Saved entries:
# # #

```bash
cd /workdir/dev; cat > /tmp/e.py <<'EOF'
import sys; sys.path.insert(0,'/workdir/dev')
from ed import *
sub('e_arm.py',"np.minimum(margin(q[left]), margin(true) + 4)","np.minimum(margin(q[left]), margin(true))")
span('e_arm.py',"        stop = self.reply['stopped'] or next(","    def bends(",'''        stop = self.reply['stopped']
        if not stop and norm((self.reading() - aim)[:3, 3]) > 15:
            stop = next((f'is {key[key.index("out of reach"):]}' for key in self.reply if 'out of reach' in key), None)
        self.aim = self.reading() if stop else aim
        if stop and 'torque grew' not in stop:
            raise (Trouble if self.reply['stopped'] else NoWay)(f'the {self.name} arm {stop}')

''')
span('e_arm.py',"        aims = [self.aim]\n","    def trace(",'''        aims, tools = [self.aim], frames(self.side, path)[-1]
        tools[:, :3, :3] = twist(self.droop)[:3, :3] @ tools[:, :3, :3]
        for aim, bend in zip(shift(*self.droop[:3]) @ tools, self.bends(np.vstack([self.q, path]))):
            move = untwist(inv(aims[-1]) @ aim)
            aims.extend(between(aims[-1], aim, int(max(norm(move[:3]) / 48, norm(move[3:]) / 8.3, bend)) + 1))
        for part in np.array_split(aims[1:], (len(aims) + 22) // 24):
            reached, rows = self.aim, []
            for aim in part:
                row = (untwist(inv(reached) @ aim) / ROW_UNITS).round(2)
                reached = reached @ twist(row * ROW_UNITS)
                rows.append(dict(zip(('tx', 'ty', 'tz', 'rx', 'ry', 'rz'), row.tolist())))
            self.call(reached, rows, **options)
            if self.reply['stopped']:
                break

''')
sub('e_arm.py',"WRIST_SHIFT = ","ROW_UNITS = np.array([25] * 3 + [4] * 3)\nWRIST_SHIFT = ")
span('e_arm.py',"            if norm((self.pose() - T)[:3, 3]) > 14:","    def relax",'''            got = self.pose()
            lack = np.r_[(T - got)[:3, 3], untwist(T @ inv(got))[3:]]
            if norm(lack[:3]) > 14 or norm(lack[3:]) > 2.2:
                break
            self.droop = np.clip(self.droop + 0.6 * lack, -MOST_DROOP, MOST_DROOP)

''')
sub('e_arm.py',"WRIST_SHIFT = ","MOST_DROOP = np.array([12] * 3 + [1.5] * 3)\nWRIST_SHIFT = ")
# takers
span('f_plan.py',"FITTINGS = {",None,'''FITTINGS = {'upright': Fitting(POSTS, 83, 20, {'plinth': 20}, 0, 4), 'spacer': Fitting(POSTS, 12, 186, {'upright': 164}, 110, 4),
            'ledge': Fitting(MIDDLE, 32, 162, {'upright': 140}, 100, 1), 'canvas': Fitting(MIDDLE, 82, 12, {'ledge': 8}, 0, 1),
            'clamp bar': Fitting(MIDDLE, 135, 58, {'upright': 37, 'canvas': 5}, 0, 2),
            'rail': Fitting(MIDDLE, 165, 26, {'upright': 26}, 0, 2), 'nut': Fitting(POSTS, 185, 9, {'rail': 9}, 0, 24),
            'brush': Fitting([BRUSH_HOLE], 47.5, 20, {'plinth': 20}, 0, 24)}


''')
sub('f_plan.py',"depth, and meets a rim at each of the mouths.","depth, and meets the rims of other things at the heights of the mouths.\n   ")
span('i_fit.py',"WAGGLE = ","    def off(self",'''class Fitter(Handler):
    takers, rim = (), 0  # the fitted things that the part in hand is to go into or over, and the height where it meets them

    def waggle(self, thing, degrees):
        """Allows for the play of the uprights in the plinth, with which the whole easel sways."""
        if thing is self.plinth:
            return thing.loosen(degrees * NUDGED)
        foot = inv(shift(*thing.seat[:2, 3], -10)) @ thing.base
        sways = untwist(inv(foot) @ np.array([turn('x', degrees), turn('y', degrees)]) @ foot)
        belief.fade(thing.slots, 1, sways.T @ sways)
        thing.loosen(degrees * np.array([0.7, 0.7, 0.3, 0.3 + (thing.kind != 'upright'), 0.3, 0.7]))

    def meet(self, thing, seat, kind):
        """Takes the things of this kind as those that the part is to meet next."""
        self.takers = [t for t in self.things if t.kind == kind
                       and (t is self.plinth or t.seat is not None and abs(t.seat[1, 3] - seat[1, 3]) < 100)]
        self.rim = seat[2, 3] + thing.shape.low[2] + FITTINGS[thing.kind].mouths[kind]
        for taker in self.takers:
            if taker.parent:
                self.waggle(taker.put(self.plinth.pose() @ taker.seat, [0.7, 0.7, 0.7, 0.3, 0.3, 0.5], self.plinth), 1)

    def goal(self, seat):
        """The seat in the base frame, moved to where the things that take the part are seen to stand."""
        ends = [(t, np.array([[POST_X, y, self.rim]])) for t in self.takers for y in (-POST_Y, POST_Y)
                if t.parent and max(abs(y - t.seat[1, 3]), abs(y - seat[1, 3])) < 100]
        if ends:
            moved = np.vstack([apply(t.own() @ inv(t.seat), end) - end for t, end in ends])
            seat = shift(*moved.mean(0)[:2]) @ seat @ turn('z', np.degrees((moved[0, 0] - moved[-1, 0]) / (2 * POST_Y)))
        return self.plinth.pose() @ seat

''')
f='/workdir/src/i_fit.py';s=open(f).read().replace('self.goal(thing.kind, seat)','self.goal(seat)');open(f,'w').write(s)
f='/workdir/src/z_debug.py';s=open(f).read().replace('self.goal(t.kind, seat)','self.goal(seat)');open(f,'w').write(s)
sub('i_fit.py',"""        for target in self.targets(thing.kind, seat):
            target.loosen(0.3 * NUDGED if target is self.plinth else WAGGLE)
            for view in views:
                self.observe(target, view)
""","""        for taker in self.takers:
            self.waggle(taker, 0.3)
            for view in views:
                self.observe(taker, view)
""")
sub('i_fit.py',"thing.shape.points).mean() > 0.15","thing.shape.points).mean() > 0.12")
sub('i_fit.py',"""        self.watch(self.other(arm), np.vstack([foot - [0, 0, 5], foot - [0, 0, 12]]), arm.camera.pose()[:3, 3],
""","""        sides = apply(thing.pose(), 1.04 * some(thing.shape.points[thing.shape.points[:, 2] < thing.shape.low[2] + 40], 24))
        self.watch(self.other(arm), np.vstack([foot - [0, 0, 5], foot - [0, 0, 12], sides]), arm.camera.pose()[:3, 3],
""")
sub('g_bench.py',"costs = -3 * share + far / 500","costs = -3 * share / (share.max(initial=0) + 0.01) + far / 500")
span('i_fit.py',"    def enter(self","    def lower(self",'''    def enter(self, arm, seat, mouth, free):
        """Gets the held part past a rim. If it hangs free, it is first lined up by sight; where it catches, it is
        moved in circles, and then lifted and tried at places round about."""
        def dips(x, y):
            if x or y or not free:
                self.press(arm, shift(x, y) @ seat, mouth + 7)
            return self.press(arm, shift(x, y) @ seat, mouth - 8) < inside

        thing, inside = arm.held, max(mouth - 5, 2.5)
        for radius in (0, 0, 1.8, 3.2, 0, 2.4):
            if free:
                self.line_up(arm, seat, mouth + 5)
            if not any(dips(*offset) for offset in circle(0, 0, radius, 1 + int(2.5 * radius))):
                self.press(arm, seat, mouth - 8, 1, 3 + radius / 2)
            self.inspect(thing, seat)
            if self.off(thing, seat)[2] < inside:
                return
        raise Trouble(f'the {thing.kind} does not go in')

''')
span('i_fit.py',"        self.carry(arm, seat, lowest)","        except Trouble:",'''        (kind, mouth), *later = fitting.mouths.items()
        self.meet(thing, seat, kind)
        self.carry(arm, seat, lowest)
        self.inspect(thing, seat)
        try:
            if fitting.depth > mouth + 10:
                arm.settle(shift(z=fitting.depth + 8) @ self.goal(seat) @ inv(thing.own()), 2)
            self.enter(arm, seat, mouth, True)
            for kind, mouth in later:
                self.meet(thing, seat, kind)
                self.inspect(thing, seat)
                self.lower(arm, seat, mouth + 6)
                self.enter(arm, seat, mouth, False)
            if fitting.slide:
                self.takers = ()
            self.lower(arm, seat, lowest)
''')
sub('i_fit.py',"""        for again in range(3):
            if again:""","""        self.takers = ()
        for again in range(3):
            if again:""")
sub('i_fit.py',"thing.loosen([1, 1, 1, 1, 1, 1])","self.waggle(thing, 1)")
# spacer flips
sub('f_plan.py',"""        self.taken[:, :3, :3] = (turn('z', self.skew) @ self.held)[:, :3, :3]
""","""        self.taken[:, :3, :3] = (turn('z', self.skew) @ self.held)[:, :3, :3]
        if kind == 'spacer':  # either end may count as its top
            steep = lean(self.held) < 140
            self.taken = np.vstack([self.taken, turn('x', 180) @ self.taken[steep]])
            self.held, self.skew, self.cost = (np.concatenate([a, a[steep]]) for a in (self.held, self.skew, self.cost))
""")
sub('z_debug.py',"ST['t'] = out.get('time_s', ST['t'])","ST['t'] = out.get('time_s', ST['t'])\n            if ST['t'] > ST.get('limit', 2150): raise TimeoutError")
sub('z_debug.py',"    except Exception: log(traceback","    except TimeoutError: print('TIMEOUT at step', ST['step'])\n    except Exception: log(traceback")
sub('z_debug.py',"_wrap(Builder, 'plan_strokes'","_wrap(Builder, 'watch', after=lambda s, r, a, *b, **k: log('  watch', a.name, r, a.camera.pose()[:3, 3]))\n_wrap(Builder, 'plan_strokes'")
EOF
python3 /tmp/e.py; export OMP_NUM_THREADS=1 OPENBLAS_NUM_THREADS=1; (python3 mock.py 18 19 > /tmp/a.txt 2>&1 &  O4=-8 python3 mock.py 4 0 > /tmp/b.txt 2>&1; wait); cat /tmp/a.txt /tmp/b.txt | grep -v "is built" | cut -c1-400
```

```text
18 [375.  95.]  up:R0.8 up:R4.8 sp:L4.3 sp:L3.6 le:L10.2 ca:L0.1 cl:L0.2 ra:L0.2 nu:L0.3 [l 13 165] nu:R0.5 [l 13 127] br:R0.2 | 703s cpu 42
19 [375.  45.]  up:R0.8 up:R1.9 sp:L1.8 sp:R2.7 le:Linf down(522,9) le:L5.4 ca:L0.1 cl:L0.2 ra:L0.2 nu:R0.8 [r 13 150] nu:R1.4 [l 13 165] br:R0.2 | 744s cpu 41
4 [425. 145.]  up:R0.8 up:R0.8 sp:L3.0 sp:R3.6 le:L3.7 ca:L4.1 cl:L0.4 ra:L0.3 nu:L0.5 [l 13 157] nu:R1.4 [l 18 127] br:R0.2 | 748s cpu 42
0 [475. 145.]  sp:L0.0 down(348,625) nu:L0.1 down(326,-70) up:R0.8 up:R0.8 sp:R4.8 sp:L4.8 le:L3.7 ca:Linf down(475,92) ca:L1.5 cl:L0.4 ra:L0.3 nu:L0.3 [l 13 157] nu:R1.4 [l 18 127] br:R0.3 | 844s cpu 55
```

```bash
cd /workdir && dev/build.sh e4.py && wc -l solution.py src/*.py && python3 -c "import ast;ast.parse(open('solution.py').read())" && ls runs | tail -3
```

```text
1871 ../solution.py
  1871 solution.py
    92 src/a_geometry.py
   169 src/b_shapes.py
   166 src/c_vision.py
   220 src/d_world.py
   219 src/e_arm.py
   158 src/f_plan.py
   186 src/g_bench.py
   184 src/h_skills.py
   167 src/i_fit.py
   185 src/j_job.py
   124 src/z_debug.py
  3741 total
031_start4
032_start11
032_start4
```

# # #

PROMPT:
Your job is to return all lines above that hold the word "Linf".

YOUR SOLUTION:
19 [375.  45.]  up:R0.8 up:R1.9 sp:L1.8 sp:R2.7 le:Linf down(522,9) le:L5.4 ca:L0.1 cl:L0.2 ra:L0.2 nu:R0.8 [r 13 150] nu:R1.4 [l 13 165] br:R0.2 | 744s cpu 41
0 [475. 145.]  sp:L0.0 down(348,625) nu:L0.1 down(326,-70) up:R0.8 up:R0.8 sp:R4.8 sp:L4.8 le:L3.7 ca:Linf down(475,92) ca:L1.5 cl:L0.4 ra:L0.3 nu:L0.3 [l 13 157] nu:R1.4 [l 18 127] br:R0.3 | 844s cpu 55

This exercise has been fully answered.